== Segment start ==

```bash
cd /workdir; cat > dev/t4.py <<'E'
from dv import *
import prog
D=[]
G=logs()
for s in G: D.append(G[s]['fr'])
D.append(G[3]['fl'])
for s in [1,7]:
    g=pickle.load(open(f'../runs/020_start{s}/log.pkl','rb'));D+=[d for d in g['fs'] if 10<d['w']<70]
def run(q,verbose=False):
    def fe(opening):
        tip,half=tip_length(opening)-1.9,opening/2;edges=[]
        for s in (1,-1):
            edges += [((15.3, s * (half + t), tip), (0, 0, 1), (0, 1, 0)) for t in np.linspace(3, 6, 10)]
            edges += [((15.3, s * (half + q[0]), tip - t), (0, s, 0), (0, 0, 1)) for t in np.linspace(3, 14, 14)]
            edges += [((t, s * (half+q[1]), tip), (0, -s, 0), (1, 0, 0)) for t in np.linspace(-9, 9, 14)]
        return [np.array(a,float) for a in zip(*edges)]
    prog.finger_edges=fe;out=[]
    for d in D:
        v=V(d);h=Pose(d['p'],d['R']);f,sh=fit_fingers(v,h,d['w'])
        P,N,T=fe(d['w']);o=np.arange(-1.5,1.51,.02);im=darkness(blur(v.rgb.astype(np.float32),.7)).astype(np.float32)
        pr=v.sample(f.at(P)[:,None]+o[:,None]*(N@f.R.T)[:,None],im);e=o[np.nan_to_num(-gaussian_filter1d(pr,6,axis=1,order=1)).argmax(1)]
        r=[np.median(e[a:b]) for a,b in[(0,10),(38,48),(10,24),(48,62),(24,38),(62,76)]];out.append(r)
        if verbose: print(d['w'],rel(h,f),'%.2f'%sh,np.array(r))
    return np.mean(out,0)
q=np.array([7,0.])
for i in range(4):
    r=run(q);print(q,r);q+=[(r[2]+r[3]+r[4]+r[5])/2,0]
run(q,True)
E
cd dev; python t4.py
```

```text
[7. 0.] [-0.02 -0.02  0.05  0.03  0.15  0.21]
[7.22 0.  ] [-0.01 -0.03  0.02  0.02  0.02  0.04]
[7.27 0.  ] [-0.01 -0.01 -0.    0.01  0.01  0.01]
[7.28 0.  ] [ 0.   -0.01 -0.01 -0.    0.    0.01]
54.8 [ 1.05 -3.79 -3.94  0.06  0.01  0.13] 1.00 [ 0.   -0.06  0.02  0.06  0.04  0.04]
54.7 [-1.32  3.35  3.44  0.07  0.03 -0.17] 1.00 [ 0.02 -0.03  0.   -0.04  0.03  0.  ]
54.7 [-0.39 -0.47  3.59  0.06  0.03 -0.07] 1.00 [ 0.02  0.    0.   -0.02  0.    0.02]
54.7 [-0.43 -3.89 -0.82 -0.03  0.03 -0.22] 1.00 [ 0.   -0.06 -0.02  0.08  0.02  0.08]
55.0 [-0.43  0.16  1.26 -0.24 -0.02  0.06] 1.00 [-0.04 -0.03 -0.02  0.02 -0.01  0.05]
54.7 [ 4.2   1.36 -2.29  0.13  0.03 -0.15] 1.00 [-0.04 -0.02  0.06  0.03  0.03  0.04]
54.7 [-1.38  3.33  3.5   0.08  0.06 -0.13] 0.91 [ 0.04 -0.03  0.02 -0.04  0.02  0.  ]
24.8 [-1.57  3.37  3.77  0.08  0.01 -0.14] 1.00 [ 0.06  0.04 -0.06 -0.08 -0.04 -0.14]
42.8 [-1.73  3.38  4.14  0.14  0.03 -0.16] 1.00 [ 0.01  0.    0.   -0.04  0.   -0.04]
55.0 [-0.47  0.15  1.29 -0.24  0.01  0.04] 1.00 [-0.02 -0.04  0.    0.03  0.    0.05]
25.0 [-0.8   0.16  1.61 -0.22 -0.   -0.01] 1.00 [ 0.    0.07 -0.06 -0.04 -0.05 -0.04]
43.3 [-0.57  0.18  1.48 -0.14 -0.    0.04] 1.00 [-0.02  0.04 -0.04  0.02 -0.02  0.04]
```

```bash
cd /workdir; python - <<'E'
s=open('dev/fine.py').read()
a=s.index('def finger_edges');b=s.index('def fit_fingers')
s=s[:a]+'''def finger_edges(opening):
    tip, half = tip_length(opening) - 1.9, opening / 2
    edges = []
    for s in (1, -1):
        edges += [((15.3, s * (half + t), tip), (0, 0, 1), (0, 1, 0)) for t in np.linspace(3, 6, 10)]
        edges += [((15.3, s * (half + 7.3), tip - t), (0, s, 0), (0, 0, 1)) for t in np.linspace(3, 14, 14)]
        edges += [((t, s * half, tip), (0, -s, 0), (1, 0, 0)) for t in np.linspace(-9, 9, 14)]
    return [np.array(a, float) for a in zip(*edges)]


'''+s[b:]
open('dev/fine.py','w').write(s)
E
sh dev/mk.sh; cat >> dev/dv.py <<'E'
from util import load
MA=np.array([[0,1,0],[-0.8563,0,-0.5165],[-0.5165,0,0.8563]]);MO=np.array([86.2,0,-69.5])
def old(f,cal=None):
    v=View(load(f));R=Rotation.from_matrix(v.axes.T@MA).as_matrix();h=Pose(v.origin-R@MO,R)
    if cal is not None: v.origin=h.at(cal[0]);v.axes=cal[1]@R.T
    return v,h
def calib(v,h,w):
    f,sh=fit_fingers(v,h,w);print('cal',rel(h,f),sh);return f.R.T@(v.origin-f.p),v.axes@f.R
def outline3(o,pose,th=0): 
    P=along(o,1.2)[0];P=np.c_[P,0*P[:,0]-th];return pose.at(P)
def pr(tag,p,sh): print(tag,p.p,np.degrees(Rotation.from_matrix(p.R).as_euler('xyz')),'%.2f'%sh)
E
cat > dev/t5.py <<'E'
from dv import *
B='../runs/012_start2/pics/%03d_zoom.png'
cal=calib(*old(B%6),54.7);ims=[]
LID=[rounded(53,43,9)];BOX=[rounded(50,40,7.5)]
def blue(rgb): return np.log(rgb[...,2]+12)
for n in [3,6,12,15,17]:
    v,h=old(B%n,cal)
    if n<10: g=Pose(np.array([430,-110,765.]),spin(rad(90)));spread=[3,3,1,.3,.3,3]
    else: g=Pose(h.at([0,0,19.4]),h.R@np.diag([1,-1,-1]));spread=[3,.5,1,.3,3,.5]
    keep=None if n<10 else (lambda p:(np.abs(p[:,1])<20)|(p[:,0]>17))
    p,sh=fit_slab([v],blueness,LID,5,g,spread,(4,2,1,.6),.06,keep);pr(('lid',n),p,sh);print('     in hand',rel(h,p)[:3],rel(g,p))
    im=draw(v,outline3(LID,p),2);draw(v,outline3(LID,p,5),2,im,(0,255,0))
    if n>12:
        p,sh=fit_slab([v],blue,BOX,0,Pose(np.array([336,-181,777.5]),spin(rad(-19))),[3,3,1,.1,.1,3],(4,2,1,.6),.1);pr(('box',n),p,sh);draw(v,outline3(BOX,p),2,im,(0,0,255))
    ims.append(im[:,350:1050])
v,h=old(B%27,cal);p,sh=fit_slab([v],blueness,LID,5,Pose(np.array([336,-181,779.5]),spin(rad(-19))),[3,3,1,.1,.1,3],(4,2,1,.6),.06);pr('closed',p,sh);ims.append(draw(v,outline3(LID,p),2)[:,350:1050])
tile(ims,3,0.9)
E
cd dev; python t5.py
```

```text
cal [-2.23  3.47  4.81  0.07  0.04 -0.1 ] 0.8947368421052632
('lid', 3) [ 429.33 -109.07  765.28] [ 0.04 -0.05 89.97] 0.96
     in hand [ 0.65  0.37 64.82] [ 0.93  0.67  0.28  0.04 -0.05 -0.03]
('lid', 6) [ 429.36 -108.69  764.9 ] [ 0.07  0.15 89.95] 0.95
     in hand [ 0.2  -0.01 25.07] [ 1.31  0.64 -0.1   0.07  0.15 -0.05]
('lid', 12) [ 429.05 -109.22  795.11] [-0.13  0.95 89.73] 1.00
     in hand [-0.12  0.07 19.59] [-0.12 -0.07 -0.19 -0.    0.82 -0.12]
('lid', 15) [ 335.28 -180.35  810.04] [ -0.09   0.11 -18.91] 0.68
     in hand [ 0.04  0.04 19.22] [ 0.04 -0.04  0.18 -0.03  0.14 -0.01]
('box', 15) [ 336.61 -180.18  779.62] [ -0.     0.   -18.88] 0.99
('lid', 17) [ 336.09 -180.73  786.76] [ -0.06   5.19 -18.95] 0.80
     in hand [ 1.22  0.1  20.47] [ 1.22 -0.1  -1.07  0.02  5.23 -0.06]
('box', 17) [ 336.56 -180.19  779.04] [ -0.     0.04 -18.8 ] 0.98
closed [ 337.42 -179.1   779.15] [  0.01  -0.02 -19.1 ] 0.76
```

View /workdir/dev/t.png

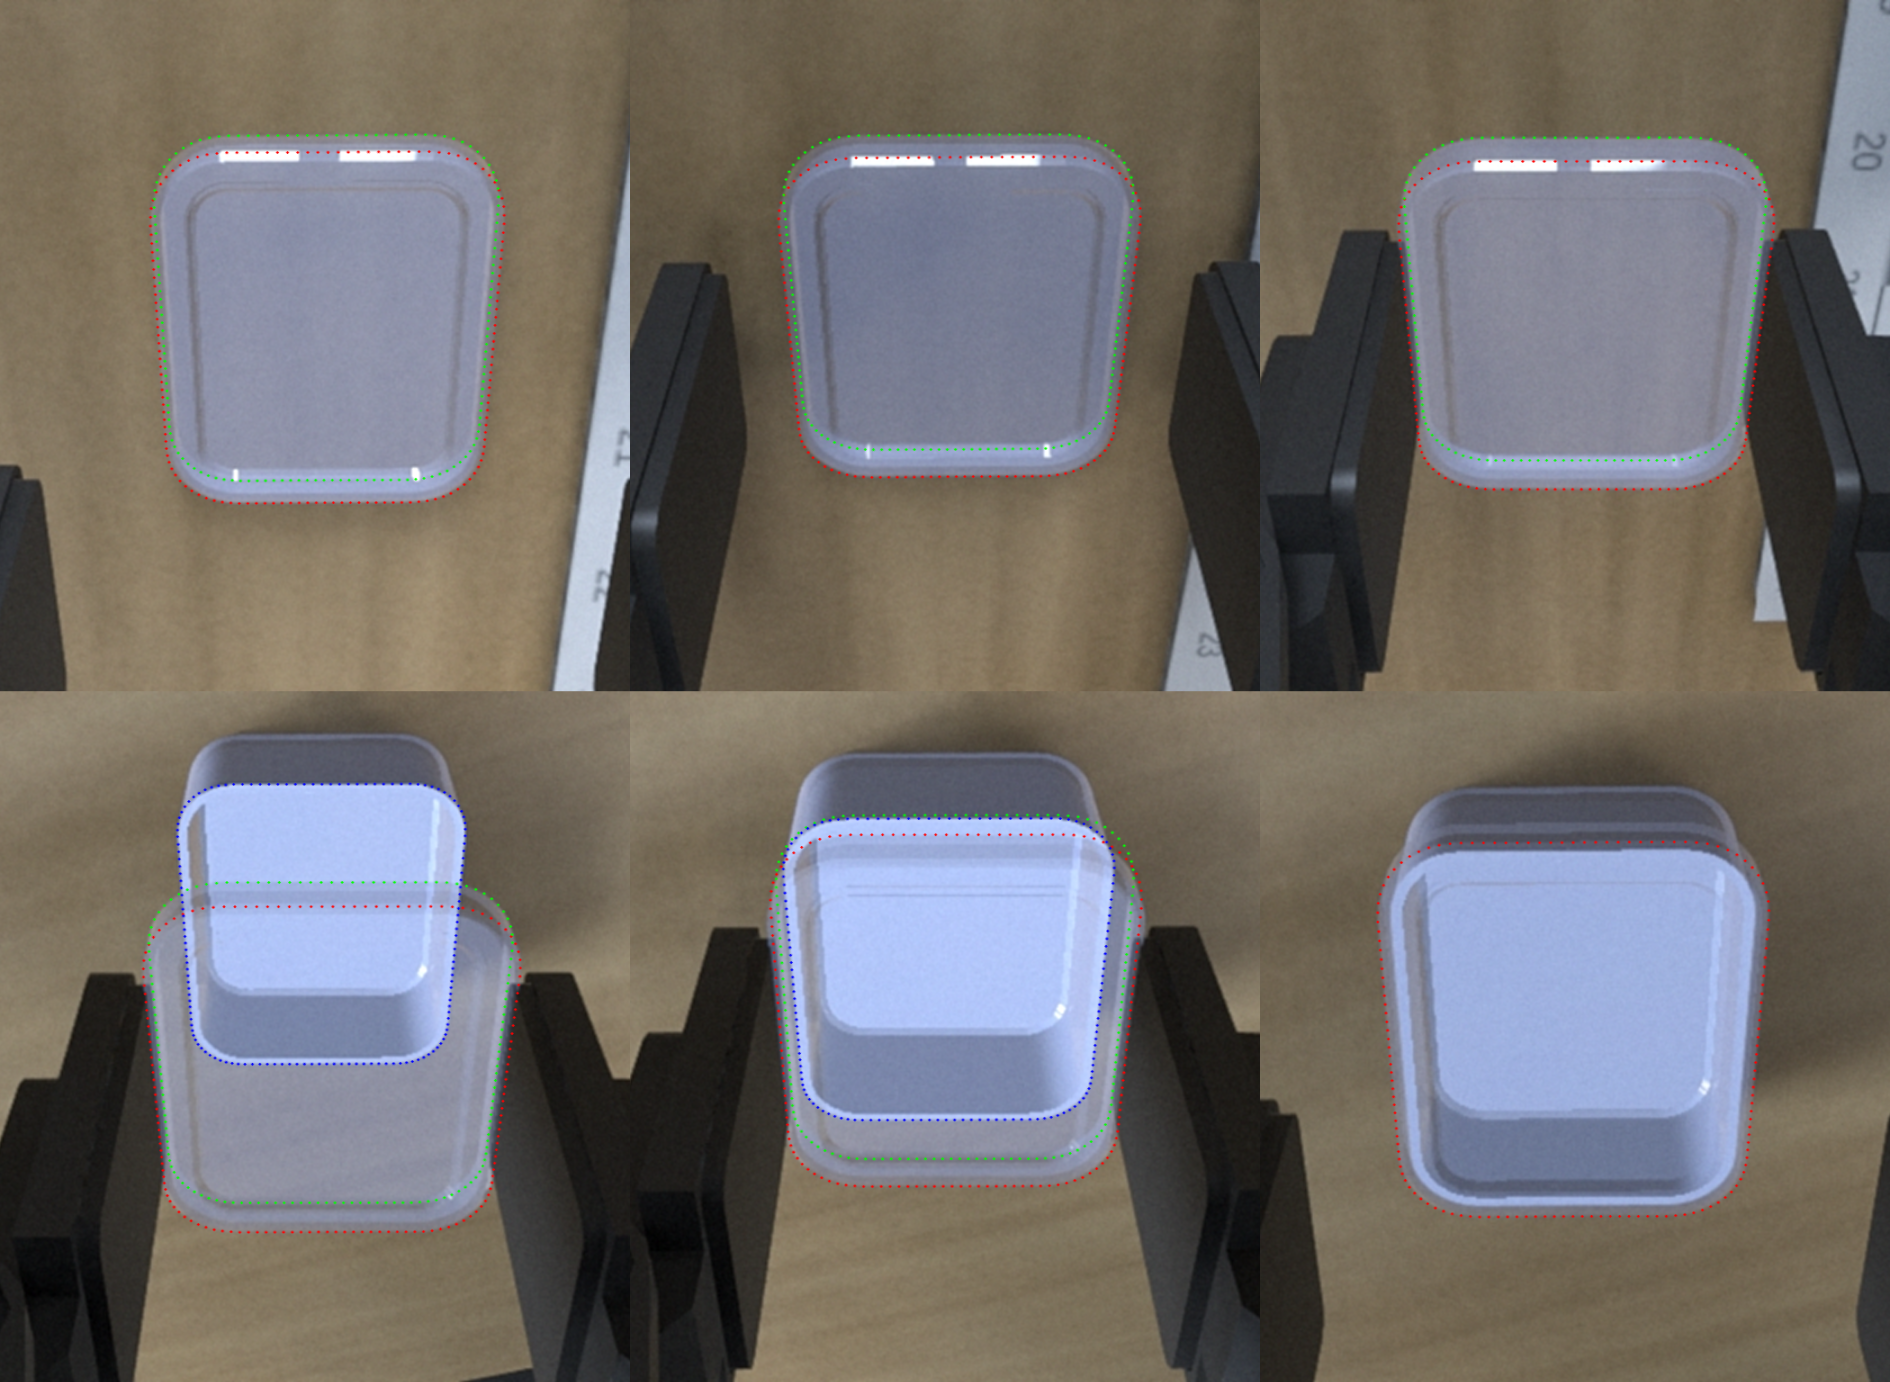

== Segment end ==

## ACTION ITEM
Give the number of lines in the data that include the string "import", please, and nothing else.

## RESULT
4